In the late 90s Singer invested in a new production company which was intended to create stories for gay teens and young adults. The venture was led by Marc Collins-Rector and his boyfriend Chad Shackley who owned a mansion in Encino, dubbed the M&C Estate, which became the site of infamous pool parties. Singer attended these parties and met some of the teen boys that Collins-Rector was bringing into the house.
Andy began taking all-expenses-paid trips to visit Collins-Rector. One night Andy, now 15, got to talking with Singer, who led him away from the other men in the living room of the Benedict Canyon mansion and up a flight of stairs. “First room on the right, top of the stairs,” Andy says definitively, as if making the walk all over again. (His description of the mansion matches its layout, based on photos that were posted online when it was for sale.) Inside was a waterbed. He says he and Singer had talked about what grade he was in. “Bryan knew I was 15,” he says. Singer would have been about 31.
As Andy tells it, he and Singer weren’t alone in the bedroom. Singer had brought along Brad Renfro—the star of Apt Pupil, who was now 15. (According to two sources, Singer sometimes referred to Renfro as his boyfriend.) Renfro sat sheepishly next to the waterbed, looking unsure of what to do while Singer and Andy fooled around. Clothes came off, but Renfro didn’t move. “I remember wanting Brad to join in,” Andy says. “I don’t think Brad was gay, or even bi. I think he was going with the flow. We talked about it. Like me, he looked around at all of the things these guys had, all of the money. Maybe he thought the guys were going to do things for him.” (Renfro died of a drug overdose in 2008, at the age of 25.)

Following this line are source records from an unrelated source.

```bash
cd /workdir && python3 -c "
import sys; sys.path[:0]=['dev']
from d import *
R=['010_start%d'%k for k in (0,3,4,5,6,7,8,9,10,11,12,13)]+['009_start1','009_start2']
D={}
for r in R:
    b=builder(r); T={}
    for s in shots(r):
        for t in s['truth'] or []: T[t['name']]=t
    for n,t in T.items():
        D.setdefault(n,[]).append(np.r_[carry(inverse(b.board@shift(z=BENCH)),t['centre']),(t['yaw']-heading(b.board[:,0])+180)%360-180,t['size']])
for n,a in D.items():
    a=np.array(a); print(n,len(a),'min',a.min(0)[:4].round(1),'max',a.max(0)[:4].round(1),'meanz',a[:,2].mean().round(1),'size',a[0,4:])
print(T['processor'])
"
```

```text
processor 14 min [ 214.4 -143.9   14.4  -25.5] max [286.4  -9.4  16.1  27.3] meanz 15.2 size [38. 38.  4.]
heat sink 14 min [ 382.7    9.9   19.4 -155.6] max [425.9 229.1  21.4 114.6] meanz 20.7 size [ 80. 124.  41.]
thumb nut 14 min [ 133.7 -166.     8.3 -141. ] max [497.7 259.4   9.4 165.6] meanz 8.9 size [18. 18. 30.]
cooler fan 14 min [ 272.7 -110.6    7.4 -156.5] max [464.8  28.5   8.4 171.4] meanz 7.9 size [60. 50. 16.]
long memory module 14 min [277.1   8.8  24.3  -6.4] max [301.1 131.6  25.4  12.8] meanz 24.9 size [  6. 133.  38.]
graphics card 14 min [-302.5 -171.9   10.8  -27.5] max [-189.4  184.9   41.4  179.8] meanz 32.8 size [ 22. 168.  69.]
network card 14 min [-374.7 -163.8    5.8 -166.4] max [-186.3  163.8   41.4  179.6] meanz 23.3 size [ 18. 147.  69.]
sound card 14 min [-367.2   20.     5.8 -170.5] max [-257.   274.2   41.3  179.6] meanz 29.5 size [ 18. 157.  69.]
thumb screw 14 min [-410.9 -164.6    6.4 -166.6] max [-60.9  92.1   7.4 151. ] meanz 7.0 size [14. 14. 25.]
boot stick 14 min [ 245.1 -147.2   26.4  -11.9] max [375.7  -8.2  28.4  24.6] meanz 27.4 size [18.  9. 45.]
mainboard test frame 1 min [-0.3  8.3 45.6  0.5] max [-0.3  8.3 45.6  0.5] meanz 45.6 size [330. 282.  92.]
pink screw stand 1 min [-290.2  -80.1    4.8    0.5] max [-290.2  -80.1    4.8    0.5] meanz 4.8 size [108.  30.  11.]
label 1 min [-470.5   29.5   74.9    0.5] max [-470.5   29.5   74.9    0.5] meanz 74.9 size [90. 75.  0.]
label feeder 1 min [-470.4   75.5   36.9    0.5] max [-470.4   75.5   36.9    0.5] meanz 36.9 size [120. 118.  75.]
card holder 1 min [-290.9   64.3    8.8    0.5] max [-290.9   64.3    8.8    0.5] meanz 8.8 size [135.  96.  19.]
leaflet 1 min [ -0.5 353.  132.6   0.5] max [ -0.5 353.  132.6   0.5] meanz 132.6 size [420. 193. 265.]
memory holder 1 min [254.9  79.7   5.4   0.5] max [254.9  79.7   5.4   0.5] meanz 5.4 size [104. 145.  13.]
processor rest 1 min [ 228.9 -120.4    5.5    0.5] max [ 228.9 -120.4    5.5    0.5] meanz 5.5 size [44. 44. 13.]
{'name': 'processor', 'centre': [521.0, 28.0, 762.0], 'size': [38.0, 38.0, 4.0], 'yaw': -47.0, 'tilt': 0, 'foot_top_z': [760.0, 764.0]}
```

Andy turned to prostitution before he had finished high school, became addicted to drugs, did porn films and says he begged Singer for money on a couple of occasions to feed his Meth habit. He now works a basic job outside of LA and seems to have put his life back together.
In 2000, Marc Collins-Rector was indicted for transporting minors across state lines for sex. He fled the country but was eventually arrested in Spain where he was found to be in possession of thousands of child porn images. He spent a year in jail in Spain and was extradited back to the U.S. where he pleaded guilty to transporting minors for sex. He is now a registered sex-offender.
Bryan Singer has denied all of the accusations. He released a brief statement today in response to the Atlantic story which accuses the authors (there are two) of producing a “homophobic smear piece.”
2. Bryan Singer’s statement in response to the Atlantic investigation. pic.twitter.com/kx98H6lAcG
— Yashar Ali (@yashar) January 23, 2019
I don’t really see how the piece is homophobic. It describes situations which would be just as illegal and troubling if Singer were straight and the people involved had been teen girls. Even some of the teens who considered the sex consensual at the time have come to feel they were taken advantage of by the much older director. For instance, Eric claims he slept with Singer at the M & C Estate when he was 17 and Singer was 31 years old. Their relationship continued on and off for about five years. Singer eventually helped him get a job in Hollywood and today’s he’s a production executive. But he tells the Atlantic he has also spent years in therapy going over his time at the house parties. “I never want people to think of me as a victim, so I always put up the front of ‘I’m good. I was in charge.’ But I spent a decade in therapy trying to figure out if what happened was bad or not bad. And if it was bad, was it my fault? What I’ve decided is that adults are supposed to look out for kids.”